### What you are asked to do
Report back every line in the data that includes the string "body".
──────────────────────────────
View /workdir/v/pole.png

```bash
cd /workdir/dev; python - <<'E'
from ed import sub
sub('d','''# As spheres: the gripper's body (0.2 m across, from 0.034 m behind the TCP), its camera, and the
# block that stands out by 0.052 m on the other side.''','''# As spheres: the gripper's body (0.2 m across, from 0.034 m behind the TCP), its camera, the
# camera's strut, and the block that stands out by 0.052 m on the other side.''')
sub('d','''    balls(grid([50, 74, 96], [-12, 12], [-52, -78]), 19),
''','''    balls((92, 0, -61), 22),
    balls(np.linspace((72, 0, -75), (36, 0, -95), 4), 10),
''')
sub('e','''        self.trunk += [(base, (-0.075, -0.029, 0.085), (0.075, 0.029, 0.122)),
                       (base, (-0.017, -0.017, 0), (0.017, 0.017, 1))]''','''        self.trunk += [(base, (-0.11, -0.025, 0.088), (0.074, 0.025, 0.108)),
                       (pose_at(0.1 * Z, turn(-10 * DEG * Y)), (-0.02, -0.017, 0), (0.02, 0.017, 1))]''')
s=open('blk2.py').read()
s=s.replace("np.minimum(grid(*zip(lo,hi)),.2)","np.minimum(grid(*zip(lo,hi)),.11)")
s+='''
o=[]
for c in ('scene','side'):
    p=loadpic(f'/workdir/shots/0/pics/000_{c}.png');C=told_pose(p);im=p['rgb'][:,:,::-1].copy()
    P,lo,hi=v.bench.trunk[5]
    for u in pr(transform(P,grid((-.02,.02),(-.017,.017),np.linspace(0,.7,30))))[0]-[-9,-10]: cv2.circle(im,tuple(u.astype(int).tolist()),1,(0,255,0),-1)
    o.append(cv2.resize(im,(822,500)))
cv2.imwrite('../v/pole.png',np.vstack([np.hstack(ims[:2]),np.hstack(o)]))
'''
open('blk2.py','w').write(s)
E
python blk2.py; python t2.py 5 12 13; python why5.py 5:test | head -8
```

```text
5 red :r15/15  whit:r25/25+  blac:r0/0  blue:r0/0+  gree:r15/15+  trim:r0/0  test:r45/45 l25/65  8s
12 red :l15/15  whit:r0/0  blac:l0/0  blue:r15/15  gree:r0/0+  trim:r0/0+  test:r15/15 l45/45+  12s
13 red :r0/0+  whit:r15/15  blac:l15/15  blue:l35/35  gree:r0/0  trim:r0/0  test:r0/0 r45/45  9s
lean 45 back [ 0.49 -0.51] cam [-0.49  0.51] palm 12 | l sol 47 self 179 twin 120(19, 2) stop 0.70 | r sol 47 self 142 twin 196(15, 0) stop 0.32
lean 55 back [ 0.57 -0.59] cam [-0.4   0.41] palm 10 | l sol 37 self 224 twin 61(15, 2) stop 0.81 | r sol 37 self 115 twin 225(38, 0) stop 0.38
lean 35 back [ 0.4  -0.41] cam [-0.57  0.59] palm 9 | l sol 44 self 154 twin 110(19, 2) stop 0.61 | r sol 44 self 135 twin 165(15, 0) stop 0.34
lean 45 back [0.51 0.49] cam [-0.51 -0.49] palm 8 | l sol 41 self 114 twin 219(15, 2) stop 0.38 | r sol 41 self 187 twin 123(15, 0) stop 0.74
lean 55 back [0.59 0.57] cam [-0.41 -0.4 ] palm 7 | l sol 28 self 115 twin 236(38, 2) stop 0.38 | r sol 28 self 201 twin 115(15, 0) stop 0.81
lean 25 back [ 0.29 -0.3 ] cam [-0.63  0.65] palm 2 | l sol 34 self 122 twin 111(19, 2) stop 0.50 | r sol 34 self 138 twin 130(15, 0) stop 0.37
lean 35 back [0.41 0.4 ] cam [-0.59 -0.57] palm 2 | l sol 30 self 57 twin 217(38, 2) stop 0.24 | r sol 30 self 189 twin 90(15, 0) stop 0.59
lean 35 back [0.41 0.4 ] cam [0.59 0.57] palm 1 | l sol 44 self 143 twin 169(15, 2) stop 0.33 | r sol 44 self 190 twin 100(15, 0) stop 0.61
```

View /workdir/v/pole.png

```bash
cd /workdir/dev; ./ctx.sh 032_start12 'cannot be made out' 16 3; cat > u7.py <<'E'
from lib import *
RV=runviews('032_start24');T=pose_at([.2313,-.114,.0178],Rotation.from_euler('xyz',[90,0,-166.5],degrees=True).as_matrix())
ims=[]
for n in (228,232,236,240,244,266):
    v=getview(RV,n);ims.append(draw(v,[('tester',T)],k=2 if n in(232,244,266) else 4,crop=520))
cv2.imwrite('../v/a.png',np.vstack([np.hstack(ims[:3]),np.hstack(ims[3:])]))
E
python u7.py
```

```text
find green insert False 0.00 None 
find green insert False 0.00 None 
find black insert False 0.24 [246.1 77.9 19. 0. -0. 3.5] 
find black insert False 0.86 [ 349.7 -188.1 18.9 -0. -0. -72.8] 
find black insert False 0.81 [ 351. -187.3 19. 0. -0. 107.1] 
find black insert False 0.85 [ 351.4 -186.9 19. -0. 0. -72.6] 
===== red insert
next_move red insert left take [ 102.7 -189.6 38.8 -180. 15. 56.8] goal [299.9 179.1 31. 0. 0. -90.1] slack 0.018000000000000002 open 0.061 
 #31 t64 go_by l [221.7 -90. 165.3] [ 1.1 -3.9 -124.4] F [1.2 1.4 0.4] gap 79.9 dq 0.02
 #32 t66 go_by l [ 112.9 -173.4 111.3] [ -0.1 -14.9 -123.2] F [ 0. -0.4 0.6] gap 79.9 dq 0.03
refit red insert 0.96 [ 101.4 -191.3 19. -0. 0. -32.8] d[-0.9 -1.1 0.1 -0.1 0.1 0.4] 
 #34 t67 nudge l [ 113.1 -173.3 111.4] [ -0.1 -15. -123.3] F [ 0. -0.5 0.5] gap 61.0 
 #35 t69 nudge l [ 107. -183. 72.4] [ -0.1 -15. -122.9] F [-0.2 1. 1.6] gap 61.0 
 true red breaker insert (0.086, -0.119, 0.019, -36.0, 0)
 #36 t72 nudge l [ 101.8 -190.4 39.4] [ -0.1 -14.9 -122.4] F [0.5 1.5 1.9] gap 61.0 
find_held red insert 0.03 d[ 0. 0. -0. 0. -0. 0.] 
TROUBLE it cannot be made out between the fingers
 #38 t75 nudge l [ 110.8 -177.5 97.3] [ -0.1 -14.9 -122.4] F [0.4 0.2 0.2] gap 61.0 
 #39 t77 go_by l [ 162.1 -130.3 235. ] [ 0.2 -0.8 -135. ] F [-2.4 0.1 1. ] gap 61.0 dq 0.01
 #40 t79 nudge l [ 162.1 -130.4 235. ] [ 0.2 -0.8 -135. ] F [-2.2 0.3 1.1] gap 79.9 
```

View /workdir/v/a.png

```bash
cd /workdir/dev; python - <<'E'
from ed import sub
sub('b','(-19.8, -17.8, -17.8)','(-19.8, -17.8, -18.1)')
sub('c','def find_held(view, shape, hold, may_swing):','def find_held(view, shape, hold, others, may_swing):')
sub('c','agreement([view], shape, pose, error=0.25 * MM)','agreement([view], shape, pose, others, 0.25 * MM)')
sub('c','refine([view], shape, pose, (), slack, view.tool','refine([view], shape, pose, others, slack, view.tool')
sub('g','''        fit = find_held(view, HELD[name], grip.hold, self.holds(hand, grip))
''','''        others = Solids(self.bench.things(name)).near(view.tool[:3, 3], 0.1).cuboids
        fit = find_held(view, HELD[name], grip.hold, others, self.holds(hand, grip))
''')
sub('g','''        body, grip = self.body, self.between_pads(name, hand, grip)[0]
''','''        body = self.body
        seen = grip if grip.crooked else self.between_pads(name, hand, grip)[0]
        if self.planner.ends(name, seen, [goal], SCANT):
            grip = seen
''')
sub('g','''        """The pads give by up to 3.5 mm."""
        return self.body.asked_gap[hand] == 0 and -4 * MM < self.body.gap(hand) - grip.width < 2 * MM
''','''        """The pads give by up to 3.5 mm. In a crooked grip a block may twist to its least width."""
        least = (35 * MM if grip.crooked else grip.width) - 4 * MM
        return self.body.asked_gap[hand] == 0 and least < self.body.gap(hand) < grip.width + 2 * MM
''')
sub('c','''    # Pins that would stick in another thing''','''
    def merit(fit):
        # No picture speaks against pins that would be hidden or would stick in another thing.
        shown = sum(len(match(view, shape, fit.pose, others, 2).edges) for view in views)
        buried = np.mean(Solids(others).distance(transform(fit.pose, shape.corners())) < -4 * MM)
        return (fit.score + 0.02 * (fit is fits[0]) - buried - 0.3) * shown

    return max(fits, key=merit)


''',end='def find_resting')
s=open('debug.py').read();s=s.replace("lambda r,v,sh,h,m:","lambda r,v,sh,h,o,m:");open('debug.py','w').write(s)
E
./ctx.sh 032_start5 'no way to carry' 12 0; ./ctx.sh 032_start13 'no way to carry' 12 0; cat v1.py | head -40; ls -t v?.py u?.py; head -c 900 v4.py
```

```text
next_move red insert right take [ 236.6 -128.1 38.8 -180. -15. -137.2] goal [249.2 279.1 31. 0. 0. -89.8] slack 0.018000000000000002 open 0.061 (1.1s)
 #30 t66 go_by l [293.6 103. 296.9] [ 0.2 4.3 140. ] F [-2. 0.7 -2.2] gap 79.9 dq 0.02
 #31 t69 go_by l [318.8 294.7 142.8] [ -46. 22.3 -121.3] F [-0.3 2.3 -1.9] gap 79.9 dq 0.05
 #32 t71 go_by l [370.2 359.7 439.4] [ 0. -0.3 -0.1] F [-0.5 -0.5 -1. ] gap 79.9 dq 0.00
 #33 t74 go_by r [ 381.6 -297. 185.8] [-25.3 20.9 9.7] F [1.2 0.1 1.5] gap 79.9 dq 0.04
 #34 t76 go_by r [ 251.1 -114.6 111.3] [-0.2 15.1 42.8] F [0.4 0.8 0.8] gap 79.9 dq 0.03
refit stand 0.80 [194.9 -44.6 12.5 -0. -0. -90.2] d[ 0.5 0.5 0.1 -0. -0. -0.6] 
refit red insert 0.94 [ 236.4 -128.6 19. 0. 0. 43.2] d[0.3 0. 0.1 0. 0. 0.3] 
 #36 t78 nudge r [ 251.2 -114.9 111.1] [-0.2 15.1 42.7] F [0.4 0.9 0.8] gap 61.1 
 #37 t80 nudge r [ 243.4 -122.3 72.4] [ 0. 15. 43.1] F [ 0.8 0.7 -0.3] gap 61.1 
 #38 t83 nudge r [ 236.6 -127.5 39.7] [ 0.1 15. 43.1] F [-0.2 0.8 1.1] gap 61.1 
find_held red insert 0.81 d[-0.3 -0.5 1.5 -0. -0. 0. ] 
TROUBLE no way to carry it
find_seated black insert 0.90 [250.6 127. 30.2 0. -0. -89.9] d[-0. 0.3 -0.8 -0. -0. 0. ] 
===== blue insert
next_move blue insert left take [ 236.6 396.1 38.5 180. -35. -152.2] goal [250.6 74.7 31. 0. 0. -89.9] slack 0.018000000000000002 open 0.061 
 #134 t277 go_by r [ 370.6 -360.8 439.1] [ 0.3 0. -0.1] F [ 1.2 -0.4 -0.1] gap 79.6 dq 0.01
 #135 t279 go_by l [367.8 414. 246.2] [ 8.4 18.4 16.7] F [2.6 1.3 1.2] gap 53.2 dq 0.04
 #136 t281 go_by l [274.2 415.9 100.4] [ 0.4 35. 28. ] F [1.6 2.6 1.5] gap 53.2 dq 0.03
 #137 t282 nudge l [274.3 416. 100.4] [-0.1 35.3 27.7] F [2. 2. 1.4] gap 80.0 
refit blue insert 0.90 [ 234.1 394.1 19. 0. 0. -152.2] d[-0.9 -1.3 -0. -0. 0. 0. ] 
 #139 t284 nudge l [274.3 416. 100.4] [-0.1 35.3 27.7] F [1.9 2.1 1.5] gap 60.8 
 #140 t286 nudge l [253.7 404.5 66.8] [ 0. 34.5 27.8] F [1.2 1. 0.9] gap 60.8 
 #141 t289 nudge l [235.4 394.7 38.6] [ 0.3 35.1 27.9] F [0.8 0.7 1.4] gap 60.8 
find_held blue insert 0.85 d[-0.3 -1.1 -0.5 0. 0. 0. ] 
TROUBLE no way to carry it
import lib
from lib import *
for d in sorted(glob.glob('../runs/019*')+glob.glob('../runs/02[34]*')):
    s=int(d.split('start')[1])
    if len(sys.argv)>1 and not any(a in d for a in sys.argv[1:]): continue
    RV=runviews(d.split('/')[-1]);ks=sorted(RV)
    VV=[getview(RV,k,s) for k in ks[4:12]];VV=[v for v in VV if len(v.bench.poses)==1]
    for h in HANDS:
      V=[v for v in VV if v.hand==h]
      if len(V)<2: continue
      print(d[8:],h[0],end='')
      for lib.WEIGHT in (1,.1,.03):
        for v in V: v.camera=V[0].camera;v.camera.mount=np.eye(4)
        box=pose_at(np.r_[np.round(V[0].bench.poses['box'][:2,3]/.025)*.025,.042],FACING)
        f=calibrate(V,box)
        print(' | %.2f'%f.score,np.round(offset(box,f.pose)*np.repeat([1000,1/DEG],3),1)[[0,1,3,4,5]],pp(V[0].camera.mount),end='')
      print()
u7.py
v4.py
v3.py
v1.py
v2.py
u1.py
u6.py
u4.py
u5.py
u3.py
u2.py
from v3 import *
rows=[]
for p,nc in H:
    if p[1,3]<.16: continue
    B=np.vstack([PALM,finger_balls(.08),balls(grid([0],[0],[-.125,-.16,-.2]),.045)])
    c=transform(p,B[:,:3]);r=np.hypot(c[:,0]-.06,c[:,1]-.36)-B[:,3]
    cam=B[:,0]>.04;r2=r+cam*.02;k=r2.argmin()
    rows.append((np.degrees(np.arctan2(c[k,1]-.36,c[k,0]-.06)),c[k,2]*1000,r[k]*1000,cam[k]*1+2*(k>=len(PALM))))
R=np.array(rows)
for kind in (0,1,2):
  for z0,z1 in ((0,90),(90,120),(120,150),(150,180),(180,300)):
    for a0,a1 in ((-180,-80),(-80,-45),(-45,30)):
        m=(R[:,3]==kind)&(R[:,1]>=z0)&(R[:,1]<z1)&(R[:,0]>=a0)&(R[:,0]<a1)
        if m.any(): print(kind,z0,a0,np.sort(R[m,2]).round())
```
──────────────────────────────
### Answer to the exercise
sub('d','''# As spheres: the gripper's body (0.2 m across, from 0.034 m behind the TCP), its camera, and the
# block that stands out by 0.052 m on the other side.''','''# As spheres: the gripper's body (0.2 m across, from 0.034 m behind the TCP), its camera, the
sub('g','''        body, grip = self.body, self.between_pads(name, hand, grip)[0]
''','''        body = self.body
        return self.body.asked_gap[hand] == 0 and -4 * MM < self.body.gap(hand) - grip.width < 2 * MM
        return self.body.asked_gap[hand] == 0 and least < self.body.gap(hand) < grip.width + 2 * MM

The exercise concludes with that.